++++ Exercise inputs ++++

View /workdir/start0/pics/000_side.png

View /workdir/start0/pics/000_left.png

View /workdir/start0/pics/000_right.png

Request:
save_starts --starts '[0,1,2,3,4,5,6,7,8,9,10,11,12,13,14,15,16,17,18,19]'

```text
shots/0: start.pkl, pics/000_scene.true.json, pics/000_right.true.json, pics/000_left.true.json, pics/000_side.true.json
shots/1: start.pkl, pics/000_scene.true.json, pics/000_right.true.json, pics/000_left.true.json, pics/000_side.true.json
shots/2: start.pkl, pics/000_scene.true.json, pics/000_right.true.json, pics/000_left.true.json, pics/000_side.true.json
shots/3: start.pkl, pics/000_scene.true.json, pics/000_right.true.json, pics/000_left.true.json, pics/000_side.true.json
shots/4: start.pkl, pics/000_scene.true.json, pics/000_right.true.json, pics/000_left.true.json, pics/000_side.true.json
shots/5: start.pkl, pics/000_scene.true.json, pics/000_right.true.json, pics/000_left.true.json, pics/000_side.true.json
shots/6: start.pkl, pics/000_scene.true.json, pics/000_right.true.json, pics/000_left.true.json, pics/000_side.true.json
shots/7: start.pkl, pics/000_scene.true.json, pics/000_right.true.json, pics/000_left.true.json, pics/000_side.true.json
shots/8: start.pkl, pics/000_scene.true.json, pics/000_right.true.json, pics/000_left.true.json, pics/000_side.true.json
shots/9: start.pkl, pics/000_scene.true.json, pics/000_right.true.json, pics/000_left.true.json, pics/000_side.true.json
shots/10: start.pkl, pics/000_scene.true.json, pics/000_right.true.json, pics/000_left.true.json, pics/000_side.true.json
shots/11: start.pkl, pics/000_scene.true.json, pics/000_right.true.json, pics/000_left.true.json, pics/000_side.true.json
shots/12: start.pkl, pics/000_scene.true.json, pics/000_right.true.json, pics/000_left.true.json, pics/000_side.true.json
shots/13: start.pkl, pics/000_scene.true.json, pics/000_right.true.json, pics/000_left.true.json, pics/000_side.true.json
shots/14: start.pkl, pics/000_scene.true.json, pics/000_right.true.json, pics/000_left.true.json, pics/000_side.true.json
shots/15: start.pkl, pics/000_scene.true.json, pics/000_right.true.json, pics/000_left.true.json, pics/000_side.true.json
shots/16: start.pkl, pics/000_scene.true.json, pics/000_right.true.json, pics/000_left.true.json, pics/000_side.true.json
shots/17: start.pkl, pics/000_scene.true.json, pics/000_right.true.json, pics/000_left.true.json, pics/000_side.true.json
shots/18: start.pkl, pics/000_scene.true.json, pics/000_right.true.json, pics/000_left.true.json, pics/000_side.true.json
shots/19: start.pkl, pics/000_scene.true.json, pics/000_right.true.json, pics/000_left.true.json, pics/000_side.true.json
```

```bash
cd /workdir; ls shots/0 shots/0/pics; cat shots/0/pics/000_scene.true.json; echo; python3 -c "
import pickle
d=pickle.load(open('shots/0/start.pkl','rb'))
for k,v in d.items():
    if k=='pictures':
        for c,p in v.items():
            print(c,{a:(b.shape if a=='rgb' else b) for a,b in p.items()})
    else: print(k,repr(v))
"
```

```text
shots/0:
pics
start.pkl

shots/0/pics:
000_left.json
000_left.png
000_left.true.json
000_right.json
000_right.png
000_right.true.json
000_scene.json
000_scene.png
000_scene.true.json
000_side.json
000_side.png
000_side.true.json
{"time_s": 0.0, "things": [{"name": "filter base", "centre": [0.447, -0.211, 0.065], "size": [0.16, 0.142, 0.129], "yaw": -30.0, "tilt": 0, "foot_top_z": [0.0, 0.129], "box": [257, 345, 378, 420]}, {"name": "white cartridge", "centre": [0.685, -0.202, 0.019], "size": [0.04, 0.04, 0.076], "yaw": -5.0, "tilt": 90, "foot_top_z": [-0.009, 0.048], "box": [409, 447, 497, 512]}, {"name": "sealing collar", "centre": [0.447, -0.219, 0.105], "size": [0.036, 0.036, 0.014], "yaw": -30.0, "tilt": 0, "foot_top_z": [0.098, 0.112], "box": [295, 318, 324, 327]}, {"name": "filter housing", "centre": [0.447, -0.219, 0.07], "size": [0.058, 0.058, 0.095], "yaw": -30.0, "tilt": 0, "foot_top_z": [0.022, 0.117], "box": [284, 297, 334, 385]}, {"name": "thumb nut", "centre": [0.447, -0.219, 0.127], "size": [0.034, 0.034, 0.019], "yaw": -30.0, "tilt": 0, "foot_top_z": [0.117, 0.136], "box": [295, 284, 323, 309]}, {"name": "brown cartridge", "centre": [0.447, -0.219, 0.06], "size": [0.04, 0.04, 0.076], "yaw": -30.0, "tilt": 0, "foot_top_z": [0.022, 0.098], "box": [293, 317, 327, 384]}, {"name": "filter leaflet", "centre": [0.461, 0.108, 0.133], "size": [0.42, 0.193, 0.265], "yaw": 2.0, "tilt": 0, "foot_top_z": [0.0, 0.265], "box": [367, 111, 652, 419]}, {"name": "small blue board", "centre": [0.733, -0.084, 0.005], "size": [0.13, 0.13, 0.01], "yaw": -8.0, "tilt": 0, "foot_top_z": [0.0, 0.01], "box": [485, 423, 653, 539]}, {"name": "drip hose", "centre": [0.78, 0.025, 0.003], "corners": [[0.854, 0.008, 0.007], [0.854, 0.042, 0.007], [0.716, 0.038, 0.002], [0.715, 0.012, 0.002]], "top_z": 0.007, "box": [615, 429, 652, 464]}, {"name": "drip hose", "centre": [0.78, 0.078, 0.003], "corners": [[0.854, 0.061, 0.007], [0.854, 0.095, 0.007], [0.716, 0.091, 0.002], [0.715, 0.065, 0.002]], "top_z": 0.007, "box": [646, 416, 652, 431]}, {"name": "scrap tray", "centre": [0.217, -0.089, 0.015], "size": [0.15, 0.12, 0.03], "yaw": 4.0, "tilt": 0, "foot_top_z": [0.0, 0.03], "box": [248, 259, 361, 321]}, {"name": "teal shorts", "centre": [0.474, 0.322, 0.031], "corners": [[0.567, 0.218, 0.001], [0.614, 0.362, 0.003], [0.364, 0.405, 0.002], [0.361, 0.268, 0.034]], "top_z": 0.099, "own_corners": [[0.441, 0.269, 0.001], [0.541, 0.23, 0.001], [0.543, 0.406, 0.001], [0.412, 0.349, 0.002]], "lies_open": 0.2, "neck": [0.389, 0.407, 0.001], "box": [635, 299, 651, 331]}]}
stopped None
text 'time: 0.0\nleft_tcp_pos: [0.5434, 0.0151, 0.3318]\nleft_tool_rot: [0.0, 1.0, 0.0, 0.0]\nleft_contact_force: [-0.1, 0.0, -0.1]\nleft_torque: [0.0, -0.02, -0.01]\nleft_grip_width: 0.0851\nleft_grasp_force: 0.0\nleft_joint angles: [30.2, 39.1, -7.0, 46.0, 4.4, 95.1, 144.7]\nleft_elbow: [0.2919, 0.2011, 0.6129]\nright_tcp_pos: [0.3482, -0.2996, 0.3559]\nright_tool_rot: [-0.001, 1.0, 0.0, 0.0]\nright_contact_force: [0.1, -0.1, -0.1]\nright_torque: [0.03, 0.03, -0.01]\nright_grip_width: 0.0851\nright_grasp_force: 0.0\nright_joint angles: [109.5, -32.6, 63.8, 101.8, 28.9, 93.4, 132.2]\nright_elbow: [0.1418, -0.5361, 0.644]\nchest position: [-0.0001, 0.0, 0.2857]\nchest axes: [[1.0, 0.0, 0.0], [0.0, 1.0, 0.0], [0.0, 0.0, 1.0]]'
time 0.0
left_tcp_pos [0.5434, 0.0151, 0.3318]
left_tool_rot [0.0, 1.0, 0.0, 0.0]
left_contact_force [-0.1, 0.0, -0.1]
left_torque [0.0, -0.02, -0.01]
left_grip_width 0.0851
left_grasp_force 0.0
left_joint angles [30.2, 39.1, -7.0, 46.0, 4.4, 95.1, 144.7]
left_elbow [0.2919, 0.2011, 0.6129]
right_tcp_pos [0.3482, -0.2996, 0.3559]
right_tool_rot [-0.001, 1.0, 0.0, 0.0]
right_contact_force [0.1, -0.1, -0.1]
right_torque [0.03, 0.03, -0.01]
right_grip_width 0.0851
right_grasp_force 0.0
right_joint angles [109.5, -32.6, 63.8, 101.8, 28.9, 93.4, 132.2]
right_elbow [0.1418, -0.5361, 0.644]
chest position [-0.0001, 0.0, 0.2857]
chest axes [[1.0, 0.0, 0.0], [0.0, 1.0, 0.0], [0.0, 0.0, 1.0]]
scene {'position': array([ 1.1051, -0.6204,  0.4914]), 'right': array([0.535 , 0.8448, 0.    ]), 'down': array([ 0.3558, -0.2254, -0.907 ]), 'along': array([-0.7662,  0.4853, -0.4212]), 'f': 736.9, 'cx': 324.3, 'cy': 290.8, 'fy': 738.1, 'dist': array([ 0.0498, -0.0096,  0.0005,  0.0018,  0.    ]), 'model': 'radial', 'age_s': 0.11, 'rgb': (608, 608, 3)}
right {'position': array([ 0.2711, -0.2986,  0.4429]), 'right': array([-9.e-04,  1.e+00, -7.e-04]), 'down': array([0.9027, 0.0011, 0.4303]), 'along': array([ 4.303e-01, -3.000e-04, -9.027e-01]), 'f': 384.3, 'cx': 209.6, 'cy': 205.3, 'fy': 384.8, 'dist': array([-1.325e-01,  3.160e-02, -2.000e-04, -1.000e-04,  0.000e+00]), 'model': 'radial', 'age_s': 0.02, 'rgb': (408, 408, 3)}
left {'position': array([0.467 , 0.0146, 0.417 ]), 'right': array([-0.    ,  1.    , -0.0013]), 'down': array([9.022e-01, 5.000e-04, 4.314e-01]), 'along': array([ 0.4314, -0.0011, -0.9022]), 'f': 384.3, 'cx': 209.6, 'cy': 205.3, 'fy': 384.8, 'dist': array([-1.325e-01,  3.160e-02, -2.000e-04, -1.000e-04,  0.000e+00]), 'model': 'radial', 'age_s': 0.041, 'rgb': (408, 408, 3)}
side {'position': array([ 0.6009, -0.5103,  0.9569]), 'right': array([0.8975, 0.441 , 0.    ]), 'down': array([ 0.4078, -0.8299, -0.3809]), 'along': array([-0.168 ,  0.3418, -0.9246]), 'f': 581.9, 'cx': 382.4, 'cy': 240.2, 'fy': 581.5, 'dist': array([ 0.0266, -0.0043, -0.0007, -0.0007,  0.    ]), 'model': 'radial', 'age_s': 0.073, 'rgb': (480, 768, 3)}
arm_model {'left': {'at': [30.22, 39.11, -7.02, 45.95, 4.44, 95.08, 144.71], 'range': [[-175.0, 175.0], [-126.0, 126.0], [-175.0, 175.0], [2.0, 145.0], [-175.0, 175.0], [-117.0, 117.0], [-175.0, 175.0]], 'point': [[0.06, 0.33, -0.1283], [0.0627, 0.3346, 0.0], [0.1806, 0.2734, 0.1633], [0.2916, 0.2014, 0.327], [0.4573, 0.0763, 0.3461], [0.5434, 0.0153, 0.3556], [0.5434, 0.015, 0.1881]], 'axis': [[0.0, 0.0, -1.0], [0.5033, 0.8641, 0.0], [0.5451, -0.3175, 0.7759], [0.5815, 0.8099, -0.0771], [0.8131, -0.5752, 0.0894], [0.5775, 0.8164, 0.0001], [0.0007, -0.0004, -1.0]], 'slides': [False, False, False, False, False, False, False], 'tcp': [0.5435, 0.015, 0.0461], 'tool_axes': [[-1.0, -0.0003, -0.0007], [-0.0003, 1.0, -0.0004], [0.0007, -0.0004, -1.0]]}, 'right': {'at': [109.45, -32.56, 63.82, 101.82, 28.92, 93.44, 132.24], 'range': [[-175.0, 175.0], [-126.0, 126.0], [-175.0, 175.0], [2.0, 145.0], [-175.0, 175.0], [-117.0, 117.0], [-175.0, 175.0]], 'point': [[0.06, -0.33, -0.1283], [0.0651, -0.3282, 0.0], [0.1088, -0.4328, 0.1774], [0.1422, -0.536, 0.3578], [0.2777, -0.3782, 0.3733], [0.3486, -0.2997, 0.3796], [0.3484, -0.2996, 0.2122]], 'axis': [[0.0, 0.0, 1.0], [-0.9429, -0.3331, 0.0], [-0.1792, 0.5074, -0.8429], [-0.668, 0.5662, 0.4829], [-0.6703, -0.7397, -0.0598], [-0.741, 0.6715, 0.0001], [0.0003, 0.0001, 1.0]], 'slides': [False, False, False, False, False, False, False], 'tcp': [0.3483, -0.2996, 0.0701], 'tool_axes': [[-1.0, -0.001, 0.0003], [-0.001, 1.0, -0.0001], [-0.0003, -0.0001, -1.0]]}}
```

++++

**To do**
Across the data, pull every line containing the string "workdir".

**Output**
View /workdir/start0/pics/000_side.png
View /workdir/start0/pics/000_left.png
View /workdir/start0/pics/000_right.png
cd /workdir; ls shots/0 shots/0/pics; cat shots/0/pics/000_scene.true.json; echo; python3 -c "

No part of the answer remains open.